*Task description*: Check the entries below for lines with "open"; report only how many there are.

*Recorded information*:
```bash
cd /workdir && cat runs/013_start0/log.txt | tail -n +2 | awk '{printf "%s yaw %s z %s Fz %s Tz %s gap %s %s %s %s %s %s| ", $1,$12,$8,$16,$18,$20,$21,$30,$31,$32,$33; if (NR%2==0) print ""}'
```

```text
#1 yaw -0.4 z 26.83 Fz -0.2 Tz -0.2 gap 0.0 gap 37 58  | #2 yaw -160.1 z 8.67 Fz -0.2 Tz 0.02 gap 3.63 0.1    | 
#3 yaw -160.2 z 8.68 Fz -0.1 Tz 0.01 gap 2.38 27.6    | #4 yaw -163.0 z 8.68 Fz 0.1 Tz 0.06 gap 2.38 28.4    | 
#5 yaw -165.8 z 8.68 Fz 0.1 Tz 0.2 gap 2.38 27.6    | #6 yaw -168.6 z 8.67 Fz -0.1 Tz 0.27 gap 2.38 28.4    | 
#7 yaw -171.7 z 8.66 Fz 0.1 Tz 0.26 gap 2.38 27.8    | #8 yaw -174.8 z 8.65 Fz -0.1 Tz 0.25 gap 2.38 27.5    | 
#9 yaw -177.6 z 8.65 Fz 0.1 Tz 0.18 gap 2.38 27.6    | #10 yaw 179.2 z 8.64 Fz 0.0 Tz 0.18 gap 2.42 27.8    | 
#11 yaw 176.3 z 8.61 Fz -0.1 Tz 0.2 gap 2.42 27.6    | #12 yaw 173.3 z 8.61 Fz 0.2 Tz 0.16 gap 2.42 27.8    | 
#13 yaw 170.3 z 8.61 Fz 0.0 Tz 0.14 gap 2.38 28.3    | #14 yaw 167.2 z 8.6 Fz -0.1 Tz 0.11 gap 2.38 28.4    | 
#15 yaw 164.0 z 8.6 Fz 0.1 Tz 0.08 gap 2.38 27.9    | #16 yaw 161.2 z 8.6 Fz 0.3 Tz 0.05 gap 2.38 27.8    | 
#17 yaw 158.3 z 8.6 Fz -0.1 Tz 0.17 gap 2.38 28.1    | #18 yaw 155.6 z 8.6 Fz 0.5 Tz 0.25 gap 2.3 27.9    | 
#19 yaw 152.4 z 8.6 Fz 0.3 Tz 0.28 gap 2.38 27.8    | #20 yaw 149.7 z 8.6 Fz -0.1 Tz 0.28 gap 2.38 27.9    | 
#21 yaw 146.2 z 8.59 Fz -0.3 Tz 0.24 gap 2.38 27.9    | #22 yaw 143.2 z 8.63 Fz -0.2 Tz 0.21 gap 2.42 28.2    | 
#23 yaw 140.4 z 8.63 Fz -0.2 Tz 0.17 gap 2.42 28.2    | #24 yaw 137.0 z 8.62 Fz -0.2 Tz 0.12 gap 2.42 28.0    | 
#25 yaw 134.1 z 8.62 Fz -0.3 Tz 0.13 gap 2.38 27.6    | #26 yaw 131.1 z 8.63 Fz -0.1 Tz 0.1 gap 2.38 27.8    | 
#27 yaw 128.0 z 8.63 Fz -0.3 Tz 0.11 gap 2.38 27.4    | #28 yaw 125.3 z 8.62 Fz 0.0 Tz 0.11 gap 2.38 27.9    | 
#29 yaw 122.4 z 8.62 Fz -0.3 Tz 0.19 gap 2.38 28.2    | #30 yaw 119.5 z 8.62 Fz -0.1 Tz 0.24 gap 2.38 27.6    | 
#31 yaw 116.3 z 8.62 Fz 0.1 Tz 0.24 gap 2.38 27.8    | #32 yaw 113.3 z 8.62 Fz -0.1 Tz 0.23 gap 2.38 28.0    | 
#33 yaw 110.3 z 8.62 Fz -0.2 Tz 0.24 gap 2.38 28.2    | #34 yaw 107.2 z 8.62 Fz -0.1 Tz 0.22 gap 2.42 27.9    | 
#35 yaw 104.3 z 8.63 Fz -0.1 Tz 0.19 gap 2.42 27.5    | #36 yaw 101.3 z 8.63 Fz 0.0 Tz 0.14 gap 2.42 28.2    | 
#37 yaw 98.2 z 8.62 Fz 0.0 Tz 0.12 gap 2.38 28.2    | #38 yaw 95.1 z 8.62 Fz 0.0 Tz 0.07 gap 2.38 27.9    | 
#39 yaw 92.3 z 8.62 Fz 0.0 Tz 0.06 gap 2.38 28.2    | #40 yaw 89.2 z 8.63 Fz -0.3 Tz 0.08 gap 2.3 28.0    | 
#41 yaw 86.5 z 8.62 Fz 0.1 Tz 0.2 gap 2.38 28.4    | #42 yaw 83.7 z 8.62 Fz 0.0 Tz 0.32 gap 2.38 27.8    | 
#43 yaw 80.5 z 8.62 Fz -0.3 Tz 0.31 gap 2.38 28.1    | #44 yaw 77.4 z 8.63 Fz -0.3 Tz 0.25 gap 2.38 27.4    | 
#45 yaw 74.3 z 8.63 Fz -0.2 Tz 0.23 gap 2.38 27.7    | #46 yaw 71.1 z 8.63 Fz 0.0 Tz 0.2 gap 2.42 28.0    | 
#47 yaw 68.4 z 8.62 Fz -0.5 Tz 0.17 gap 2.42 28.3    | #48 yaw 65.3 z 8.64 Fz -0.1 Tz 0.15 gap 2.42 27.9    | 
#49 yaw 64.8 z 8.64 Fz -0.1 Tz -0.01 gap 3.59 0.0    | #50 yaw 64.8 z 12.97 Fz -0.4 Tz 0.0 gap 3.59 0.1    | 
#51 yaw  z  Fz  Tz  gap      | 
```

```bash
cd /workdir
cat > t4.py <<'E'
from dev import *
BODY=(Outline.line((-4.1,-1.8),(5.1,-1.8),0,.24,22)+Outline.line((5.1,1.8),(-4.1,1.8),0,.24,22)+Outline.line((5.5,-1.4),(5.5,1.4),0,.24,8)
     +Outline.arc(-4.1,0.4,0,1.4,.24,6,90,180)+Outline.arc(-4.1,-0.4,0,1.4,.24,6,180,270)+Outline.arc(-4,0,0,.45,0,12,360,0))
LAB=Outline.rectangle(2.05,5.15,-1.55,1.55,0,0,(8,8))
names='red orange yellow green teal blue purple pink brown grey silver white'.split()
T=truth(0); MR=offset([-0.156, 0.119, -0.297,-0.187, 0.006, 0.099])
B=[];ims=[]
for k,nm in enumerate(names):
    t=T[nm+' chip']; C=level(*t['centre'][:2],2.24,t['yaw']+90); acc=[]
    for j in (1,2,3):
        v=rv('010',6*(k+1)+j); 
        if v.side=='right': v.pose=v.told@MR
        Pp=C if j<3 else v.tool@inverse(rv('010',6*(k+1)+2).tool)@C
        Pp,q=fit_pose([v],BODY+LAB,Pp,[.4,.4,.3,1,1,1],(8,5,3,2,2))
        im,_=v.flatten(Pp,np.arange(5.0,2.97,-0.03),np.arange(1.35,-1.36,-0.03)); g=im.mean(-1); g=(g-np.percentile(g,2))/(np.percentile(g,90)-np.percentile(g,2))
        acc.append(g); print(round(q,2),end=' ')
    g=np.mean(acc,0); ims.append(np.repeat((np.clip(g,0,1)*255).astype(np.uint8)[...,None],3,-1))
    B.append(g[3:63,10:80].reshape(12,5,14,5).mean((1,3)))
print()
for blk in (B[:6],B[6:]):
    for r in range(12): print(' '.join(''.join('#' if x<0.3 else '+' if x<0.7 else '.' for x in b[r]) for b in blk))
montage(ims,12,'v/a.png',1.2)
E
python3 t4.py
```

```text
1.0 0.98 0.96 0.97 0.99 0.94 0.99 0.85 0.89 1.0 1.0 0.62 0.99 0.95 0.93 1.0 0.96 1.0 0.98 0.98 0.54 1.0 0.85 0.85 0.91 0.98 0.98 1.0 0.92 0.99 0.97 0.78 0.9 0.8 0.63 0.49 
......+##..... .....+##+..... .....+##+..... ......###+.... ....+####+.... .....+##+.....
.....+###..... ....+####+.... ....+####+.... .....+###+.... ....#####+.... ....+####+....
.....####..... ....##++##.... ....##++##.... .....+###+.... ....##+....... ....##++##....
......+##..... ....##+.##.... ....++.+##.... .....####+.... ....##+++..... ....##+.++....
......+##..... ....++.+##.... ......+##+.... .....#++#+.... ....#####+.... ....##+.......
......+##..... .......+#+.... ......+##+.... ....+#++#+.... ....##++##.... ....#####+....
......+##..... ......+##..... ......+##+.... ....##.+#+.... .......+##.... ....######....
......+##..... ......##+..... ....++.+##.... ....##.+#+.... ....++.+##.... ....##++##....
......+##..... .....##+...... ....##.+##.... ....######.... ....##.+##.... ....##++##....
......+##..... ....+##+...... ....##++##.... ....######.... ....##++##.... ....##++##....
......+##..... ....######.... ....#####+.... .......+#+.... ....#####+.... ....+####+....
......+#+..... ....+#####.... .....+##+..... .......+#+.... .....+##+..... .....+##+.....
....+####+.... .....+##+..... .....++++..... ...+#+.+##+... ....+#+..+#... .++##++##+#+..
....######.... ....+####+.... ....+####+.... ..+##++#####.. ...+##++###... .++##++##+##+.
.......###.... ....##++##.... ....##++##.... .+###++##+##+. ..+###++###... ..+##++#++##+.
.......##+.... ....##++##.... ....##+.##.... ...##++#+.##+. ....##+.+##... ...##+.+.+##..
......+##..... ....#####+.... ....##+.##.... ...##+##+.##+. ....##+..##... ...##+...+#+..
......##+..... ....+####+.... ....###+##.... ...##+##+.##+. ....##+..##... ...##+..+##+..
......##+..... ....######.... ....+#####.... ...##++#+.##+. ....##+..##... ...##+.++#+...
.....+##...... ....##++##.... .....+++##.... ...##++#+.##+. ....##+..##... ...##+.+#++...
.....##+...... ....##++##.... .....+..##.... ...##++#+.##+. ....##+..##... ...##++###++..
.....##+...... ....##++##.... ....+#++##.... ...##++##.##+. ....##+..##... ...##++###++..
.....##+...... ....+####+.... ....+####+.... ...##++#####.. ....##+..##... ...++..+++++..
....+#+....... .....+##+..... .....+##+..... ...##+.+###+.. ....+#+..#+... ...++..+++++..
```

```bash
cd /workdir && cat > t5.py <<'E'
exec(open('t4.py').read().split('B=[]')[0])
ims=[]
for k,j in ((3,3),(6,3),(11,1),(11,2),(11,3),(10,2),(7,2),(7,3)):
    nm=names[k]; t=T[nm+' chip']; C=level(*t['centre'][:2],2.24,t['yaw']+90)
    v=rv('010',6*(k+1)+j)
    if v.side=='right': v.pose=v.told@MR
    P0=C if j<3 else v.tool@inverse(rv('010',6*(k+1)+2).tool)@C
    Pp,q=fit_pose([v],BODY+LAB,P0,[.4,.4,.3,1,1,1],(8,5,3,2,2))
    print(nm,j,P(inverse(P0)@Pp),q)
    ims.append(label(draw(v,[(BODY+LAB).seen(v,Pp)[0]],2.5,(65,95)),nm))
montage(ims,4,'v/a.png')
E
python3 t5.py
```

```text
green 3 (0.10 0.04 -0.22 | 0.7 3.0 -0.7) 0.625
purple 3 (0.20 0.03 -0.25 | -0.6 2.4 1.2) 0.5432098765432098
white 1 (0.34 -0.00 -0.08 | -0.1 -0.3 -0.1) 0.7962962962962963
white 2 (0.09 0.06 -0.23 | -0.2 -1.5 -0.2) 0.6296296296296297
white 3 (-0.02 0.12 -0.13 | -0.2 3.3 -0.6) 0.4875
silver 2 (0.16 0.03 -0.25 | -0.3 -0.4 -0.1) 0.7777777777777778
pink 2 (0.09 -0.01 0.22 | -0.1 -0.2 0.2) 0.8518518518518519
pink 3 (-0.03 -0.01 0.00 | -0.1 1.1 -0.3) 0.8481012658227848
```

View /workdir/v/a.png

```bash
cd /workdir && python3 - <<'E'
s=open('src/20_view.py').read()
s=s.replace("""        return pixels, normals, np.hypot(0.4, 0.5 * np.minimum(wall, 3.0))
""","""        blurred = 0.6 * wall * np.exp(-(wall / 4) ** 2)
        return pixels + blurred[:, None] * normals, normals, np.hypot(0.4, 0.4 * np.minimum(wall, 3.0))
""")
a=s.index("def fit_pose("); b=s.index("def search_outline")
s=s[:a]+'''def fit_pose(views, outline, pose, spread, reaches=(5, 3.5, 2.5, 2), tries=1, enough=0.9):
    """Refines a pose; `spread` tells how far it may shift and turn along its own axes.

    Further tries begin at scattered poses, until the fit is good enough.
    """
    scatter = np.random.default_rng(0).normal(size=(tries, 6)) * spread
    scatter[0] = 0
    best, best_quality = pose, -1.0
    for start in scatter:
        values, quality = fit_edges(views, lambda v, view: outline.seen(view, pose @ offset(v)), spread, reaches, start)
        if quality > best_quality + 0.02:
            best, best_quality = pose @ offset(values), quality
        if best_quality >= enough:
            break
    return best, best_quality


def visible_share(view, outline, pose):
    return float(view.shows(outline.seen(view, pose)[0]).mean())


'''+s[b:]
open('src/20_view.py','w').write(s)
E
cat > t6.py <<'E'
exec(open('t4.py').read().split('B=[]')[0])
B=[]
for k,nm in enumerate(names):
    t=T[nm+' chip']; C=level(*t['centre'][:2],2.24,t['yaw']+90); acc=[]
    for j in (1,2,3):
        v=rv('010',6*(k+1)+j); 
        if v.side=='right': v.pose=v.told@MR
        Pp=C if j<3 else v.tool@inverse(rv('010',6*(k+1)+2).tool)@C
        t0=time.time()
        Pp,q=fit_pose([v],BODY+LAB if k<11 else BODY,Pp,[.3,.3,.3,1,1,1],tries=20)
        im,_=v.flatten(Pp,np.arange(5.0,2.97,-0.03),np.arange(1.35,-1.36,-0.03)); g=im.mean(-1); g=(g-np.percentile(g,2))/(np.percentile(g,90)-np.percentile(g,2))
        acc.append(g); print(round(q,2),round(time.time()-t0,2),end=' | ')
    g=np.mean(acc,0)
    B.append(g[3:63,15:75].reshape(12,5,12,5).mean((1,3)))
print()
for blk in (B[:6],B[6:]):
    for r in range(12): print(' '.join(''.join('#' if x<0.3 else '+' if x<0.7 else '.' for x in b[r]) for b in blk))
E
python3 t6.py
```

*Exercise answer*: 4